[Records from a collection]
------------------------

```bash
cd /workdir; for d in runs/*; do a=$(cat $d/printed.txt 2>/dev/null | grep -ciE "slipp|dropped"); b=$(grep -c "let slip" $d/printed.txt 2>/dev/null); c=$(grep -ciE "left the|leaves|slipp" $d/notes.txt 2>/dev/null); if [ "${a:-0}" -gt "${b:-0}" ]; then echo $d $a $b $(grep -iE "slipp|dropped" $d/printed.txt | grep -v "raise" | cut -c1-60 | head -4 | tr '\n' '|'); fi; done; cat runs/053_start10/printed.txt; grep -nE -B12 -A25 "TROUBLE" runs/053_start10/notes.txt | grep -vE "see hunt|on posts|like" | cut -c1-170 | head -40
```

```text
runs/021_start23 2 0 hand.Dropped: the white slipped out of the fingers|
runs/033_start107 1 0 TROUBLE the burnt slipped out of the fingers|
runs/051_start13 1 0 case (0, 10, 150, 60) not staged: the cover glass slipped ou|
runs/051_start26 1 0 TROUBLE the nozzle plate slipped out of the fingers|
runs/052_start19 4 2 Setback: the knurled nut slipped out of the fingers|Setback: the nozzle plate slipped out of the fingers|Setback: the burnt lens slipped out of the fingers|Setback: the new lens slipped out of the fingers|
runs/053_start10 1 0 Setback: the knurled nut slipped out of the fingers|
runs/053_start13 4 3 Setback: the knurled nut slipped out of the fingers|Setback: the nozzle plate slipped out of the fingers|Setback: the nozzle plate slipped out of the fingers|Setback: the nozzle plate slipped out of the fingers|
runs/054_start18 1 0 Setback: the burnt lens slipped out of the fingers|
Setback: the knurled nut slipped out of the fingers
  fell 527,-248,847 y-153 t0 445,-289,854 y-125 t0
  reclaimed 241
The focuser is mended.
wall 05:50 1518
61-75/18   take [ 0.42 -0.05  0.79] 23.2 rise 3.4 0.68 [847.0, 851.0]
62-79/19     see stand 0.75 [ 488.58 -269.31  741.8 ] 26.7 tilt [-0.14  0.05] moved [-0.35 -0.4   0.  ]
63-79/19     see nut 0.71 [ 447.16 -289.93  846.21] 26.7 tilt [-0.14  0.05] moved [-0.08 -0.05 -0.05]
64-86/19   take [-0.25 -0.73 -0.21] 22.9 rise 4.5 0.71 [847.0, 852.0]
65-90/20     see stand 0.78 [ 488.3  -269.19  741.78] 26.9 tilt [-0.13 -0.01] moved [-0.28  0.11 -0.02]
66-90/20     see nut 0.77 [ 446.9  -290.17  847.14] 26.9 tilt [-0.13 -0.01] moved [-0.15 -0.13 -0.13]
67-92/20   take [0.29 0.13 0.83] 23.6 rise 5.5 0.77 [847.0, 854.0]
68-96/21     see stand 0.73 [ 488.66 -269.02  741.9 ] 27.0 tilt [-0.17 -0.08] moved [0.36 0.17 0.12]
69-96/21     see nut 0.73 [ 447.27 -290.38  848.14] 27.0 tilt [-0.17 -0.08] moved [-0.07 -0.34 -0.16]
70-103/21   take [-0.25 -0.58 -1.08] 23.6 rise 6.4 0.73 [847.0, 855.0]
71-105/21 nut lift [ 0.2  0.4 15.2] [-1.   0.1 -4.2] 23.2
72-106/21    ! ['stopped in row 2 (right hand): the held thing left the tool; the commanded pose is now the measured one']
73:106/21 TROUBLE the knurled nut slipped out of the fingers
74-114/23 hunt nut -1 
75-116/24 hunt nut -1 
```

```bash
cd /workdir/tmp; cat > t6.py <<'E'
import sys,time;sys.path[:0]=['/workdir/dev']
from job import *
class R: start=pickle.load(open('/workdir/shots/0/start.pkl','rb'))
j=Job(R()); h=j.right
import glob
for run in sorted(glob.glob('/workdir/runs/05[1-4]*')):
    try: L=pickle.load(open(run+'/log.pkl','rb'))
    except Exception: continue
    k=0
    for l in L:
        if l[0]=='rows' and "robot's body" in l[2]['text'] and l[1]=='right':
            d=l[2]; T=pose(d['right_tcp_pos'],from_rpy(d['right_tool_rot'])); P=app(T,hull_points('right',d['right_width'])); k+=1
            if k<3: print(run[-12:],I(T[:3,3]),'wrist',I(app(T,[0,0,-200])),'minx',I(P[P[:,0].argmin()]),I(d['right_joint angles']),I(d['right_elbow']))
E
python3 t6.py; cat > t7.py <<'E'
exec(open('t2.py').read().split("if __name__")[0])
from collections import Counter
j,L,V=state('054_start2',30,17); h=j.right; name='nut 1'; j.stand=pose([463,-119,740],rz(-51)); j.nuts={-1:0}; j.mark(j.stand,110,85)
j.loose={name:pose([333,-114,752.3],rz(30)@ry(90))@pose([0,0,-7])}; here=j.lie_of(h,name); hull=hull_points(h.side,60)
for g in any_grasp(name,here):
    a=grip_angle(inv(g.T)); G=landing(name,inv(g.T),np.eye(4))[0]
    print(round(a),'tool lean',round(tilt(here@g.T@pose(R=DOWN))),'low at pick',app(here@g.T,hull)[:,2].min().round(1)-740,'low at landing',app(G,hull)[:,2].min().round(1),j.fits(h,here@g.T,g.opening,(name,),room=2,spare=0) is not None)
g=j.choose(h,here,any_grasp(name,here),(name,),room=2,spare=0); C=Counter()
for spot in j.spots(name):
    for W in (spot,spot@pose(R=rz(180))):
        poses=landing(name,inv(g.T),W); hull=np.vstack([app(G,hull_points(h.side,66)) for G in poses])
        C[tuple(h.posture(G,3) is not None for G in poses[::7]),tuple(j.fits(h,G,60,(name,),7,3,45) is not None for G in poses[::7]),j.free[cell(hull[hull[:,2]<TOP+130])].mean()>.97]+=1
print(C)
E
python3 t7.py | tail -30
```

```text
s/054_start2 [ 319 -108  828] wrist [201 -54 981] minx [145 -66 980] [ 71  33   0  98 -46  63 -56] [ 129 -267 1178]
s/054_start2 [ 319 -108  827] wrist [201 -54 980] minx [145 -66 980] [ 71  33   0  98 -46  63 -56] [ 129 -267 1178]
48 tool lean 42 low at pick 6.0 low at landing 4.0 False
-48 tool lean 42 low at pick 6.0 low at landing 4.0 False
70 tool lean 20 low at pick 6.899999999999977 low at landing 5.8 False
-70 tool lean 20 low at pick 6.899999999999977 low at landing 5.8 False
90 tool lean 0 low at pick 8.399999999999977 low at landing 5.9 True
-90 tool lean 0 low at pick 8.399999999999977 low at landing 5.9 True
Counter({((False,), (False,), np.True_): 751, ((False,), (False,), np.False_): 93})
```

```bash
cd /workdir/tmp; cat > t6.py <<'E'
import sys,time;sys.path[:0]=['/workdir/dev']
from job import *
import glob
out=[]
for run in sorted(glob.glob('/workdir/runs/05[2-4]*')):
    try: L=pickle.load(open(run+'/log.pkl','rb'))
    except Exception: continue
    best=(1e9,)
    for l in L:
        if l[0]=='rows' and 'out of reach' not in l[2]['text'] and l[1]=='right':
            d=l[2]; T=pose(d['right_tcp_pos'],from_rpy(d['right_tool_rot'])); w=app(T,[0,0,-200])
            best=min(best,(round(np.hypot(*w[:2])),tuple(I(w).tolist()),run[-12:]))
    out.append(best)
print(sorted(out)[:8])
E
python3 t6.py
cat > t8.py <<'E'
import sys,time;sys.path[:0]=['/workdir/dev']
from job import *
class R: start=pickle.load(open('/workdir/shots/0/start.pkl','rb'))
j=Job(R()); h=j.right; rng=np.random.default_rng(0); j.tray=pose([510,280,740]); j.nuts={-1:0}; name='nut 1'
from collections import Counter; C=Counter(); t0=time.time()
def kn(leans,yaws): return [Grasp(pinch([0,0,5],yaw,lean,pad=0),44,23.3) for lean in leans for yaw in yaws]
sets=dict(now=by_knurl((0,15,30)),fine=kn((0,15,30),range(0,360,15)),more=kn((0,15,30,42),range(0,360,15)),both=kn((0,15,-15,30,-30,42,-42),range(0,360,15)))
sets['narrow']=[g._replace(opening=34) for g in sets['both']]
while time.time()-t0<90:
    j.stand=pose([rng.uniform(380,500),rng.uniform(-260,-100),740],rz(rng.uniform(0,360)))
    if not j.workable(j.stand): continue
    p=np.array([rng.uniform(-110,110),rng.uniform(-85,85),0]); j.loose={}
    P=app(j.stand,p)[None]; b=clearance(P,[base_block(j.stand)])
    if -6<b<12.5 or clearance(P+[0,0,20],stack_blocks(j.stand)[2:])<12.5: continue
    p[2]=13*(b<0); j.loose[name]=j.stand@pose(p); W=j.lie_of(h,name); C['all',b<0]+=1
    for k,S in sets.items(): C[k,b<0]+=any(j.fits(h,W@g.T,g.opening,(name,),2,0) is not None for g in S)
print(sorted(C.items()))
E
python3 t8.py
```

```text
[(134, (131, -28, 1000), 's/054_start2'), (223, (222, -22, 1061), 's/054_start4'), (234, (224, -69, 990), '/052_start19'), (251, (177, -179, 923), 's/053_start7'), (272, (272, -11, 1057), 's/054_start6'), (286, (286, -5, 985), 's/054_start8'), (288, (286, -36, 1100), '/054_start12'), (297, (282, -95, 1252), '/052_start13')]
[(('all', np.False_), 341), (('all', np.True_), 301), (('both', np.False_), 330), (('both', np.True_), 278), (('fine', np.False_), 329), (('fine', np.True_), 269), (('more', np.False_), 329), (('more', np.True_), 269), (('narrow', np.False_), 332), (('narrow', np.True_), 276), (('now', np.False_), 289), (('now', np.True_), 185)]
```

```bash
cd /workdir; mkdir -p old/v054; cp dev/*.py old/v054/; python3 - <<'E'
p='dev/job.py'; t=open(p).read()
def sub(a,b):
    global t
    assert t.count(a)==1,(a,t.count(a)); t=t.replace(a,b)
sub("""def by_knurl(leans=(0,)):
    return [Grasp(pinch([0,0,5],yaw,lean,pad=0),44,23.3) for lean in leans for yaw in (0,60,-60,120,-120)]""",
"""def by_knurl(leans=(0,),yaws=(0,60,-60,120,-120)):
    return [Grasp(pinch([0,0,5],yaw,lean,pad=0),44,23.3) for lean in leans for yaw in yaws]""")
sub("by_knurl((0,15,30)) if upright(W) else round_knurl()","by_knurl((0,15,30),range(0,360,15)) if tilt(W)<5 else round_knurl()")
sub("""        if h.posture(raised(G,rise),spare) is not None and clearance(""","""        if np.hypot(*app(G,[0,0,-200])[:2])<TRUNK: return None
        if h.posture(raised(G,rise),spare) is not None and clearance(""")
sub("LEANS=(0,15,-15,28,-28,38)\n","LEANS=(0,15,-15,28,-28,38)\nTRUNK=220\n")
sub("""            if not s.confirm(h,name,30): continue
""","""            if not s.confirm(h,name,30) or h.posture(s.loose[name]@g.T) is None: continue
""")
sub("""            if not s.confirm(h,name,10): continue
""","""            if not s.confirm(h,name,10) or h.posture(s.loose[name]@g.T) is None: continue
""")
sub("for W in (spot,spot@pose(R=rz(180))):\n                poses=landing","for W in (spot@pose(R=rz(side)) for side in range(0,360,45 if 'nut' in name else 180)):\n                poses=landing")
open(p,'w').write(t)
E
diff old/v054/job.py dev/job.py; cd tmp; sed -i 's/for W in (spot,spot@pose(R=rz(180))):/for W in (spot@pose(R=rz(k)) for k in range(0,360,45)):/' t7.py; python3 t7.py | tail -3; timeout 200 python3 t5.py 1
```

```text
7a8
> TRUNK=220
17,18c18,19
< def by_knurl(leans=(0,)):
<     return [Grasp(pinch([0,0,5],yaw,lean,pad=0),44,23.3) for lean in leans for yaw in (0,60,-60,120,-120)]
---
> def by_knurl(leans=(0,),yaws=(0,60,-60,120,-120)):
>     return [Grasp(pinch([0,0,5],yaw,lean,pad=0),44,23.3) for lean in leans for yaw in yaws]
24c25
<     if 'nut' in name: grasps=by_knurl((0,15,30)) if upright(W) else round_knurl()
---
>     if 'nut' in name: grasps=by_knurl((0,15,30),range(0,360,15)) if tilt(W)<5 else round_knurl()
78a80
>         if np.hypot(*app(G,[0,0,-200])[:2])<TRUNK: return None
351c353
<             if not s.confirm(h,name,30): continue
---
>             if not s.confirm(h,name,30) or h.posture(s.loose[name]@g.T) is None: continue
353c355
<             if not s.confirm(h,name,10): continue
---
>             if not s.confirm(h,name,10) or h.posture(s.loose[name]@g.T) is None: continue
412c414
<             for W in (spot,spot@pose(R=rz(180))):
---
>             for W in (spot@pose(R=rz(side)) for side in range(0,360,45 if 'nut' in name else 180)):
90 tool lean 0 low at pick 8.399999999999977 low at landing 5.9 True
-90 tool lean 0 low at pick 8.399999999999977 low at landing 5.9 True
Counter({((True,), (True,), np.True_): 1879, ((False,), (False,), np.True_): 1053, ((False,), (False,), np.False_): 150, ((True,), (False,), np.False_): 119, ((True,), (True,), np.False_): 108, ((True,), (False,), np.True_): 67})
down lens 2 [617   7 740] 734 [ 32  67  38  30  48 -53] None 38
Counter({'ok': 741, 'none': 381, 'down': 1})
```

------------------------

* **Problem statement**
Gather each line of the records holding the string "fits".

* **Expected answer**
    print(round(a),'tool lean',round(tilt(here@g.T@pose(R=DOWN))),'low at pick',app(here@g.T,hull)[:,2].min().round(1)-740,'low at landing',app(G,hull)[:,2].min().round(1),j.fits(h,here@g.T,g.opening,(name,),room=2,spare=0) is not None)
        C[tuple(h.posture(G,3) is not None for G in poses[::7]),tuple(j.fits(h,G,60,(name,),7,3,45) is not None for G in poses[::7]),j.free[cell(hull[hull[:,2]<TOP+130])].mean()>.97]+=1
    for k,S in sets.items(): C[k,b<0]+=any(j.fits(h,W@g.T,g.opening,(name,),2,0) is not None for g in S)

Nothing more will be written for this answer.